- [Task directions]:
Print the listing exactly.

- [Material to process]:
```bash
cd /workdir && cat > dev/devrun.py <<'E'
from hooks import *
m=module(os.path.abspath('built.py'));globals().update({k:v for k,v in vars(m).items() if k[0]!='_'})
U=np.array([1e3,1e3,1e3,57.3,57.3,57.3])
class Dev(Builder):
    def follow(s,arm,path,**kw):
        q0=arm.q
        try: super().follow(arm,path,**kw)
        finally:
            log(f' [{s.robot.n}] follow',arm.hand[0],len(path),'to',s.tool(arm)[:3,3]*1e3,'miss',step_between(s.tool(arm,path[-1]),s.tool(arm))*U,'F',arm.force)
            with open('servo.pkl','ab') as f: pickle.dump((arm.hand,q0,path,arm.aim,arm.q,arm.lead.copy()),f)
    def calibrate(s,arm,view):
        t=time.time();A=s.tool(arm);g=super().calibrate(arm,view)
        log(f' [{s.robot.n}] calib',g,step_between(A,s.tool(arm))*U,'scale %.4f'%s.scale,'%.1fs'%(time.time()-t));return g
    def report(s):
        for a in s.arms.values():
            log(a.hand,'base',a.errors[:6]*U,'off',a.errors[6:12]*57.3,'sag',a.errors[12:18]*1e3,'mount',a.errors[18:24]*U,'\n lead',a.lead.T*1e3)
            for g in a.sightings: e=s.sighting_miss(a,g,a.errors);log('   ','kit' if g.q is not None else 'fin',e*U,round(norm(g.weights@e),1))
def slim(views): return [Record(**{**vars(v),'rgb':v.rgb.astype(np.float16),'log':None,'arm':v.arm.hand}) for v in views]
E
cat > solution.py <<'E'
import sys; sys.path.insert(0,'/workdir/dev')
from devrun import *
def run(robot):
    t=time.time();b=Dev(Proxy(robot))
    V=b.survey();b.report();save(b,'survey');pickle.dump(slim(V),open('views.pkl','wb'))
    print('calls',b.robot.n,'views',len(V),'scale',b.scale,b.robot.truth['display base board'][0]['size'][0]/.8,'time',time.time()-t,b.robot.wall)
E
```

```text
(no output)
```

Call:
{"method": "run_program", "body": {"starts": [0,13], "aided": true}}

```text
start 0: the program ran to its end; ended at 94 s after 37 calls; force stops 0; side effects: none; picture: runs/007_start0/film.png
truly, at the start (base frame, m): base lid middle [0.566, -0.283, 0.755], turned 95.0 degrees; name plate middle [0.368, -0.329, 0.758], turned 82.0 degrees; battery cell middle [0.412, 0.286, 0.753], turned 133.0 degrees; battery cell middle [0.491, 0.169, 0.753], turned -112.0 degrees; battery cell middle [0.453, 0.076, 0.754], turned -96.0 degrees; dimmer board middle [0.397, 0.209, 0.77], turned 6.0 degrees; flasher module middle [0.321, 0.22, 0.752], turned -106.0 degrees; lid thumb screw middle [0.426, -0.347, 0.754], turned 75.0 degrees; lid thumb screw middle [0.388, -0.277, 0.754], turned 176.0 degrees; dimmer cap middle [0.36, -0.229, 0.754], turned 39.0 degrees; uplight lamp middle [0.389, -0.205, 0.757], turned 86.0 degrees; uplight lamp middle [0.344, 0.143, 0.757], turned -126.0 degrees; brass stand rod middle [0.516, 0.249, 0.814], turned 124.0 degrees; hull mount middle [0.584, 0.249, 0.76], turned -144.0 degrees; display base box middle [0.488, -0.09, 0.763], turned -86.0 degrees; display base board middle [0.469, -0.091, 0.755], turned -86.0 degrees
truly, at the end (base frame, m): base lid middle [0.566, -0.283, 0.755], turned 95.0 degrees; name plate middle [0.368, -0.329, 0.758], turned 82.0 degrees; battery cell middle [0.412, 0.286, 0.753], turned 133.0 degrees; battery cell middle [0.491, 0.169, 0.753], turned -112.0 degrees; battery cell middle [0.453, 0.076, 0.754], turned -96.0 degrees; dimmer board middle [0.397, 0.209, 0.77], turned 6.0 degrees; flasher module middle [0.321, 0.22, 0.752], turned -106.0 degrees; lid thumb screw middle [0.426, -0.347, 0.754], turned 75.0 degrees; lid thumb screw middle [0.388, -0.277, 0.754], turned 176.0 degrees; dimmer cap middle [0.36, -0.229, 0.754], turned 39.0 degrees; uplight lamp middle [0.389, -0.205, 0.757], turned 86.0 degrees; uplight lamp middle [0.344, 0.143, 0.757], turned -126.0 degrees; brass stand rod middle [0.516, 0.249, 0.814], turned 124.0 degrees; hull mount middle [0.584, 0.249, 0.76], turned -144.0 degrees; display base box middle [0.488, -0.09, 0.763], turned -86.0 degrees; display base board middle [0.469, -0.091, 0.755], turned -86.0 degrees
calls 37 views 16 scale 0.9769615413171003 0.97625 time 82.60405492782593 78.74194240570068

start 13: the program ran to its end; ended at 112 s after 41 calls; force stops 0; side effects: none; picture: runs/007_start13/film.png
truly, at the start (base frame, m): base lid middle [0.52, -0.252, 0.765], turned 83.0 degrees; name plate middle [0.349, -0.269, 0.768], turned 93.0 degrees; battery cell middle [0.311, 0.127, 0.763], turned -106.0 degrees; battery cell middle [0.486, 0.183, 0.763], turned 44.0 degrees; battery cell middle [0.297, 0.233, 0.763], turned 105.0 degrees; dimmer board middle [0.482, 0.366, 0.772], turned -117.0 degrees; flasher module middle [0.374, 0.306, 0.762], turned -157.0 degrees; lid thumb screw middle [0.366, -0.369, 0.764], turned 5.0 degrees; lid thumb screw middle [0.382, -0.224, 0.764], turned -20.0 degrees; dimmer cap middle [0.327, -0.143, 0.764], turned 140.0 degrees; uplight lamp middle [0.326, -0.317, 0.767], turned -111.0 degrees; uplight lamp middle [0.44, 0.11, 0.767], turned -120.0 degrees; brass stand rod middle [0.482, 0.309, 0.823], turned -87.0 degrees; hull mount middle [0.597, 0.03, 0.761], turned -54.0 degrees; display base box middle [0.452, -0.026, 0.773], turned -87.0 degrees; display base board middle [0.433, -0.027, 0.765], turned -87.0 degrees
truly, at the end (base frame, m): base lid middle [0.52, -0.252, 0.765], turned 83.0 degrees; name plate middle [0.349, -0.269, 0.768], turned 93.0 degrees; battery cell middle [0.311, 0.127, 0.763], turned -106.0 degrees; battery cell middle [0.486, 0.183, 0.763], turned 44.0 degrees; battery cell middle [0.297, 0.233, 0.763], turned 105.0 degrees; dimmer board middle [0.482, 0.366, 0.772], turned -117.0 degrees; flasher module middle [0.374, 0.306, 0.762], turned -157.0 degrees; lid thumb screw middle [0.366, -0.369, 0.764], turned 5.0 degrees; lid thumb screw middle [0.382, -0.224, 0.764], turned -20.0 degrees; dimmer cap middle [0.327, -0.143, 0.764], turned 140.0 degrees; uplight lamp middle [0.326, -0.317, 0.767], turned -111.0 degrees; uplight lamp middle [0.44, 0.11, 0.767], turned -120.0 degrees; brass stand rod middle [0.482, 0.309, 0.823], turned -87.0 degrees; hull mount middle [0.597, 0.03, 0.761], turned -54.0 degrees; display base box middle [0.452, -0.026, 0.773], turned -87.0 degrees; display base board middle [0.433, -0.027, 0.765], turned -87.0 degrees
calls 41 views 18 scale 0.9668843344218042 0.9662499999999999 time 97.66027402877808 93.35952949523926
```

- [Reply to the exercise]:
```bash
cd /workdir && cat > dev/devrun.py <<'E'
from hooks import *
m=module(os.path.abspath('built.py'));globals().update({k:v for k,v in vars(m).items() if k[0]!='_'})
U=np.array([1e3,1e3,1e3,57.3,57.3,57.3])
class Dev(Builder):
    def follow(s,arm,path,**kw):
        q0=arm.q
        try: super().follow(arm,path,**kw)
        finally:
            log(f' [{s.robot.n}] follow',arm.hand[0],len(path),'to',s.tool(arm)[:3,3]*1e3,'miss',step_between(s.tool(arm,path[-1]),s.tool(arm))*U,'F',arm.force)
            with open('servo.pkl','ab') as f: pickle.dump((arm.hand,q0,path,arm.aim,arm.q,arm.lead.copy()),f)
    def calibrate(s,arm,view):
        t=time.time();A=s.tool(arm);g=super().calibrate(arm,view)
        log(f' [{s.robot.n}] calib',g,step_between(A,s.tool(arm))*U,'scale %.4f'%s.scale,'%.1fs'%(time.time()-t));return g
    def report(s):
        for a in s.arms.values():
            log(a.hand,'base',a.errors[:6]*U,'off',a.errors[6:12]*57.3,'sag',a.errors[12:18]*1e3,'mount',a.errors[18:24]*U,'\n lead',a.lead.T*1e3)
            for g in a.sightings: e=s.sighting_miss(a,g,a.errors);log('   ','kit' if g.q is not None else 'fin',e*U,round(norm(g.weights@e),1))
def slim(views): return [Record(**{**vars(v),'rgb':v.rgb.astype(np.float16),'log':None,'arm':v.arm.hand}) for v in views]
E
cat > solution.py <<'E'
import sys; sys.path.insert(0,'/workdir/dev')
from devrun import *
def run(robot):
    t=time.time();b=Dev(Proxy(robot))
    V=b.survey();b.report();save(b,'survey');pickle.dump(slim(V),open('views.pkl','wb'))
    print('calls',b.robot.n,'views',len(V),'scale',b.scale,b.robot.truth['display base board'][0]['size'][0]/.8,'time',time.time()-t,b.robot.wall)
E
```

```text
(no output)
```

Call:
{"method": "run_program", "body": {"starts": [0,13], "aided": true}}

```text
start 0: the program ran to its end; ended at 94 s after 37 calls; force stops 0; side effects: none; picture: runs/007_start0/film.png
truly, at the start (base frame, m): base lid middle [0.566, -0.283, 0.755], turned 95.0 degrees; name plate middle [0.368, -0.329, 0.758], turned 82.0 degrees; battery cell middle [0.412, 0.286, 0.753], turned 133.0 degrees; battery cell middle [0.491, 0.169, 0.753], turned -112.0 degrees; battery cell middle [0.453, 0.076, 0.754], turned -96.0 degrees; dimmer board middle [0.397, 0.209, 0.77], turned 6.0 degrees; flasher module middle [0.321, 0.22, 0.752], turned -106.0 degrees; lid thumb screw middle [0.426, -0.347, 0.754], turned 75.0 degrees; lid thumb screw middle [0.388, -0.277, 0.754], turned 176.0 degrees; dimmer cap middle [0.36, -0.229, 0.754], turned 39.0 degrees; uplight lamp middle [0.389, -0.205, 0.757], turned 86.0 degrees; uplight lamp middle [0.344, 0.143, 0.757], turned -126.0 degrees; brass stand rod middle [0.516, 0.249, 0.814], turned 124.0 degrees; hull mount middle [0.584, 0.249, 0.76], turned -144.0 degrees; display base box middle [0.488, -0.09, 0.763], turned -86.0 degrees; display base board middle [0.469, -0.091, 0.755], turned -86.0 degrees
truly, at the end (base frame, m): base lid middle [0.566, -0.283, 0.755], turned 95.0 degrees; name plate middle [0.368, -0.329, 0.758], turned 82.0 degrees; battery cell middle [0.412, 0.286, 0.753], turned 133.0 degrees; battery cell middle [0.491, 0.169, 0.753], turned -112.0 degrees; battery cell middle [0.453, 0.076, 0.754], turned -96.0 degrees; dimmer board middle [0.397, 0.209, 0.77], turned 6.0 degrees; flasher module middle [0.321, 0.22, 0.752], turned -106.0 degrees; lid thumb screw middle [0.426, -0.347, 0.754], turned 75.0 degrees; lid thumb screw middle [0.388, -0.277, 0.754], turned 176.0 degrees; dimmer cap middle [0.36, -0.229, 0.754], turned 39.0 degrees; uplight lamp middle [0.389, -0.205, 0.757], turned 86.0 degrees; uplight lamp middle [0.344, 0.143, 0.757], turned -126.0 degrees; brass stand rod middle [0.516, 0.249, 0.814], turned 124.0 degrees; hull mount middle [0.584, 0.249, 0.76], turned -144.0 degrees; display base box middle [0.488, -0.09, 0.763], turned -86.0 degrees; display base board middle [0.469, -0.091, 0.755], turned -86.0 degrees
calls 37 views 16 scale 0.9769615413171003 0.97625 time 82.60405492782593 78.74194240570068

start 13: the program ran to its end; ended at 112 s after 41 calls; force stops 0; side effects: none; picture: runs/007_start13/film.png
truly, at the start (base frame, m): base lid middle [0.52, -0.252, 0.765], turned 83.0 degrees; name plate middle [0.349, -0.269, 0.768], turned 93.0 degrees; battery cell middle [0.311, 0.127, 0.763], turned -106.0 degrees; battery cell middle [0.486, 0.183, 0.763], turned 44.0 degrees; battery cell middle [0.297, 0.233, 0.763], turned 105.0 degrees; dimmer board middle [0.482, 0.366, 0.772], turned -117.0 degrees; flasher module middle [0.374, 0.306, 0.762], turned -157.0 degrees; lid thumb screw middle [0.366, -0.369, 0.764], turned 5.0 degrees; lid thumb screw middle [0.382, -0.224, 0.764], turned -20.0 degrees; dimmer cap middle [0.327, -0.143, 0.764], turned 140.0 degrees; uplight lamp middle [0.326, -0.317, 0.767], turned -111.0 degrees; uplight lamp middle [0.44, 0.11, 0.767], turned -120.0 degrees; brass stand rod middle [0.482, 0.309, 0.823], turned -87.0 degrees; hull mount middle [0.597, 0.03, 0.761], turned -54.0 degrees; display base box middle [0.452, -0.026, 0.773], turned -87.0 degrees; display base board middle [0.433, -0.027, 0.765], turned -87.0 degrees
truly, at the end (base frame, m): base lid middle [0.52, -0.252, 0.765], turned 83.0 degrees; name plate middle [0.349, -0.269, 0.768], turned 93.0 degrees; battery cell middle [0.311, 0.127, 0.763], turned -106.0 degrees; battery cell middle [0.486, 0.183, 0.763], turned 44.0 degrees; battery cell middle [0.297, 0.233, 0.763], turned 105.0 degrees; dimmer board middle [0.482, 0.366, 0.772], turned -117.0 degrees; flasher module middle [0.374, 0.306, 0.762], turned -157.0 degrees; lid thumb screw middle [0.366, -0.369, 0.764], turned 5.0 degrees; lid thumb screw middle [0.382, -0.224, 0.764], turned -20.0 degrees; dimmer cap middle [0.327, -0.143, 0.764], turned 140.0 degrees; uplight lamp middle [0.326, -0.317, 0.767], turned -111.0 degrees; uplight lamp middle [0.44, 0.11, 0.767], turned -120.0 degrees; brass stand rod middle [0.482, 0.309, 0.823], turned -87.0 degrees; hull mount middle [0.597, 0.03, 0.761], turned -54.0 degrees; display base box middle [0.452, -0.026, 0.773], turned -87.0 degrees; display base board middle [0.433, -0.027, 0.765], turned -87.0 degrees
calls 41 views 18 scale 0.9668843344218042 0.9662499999999999 time 97.66027402877808 93.35952949523926
```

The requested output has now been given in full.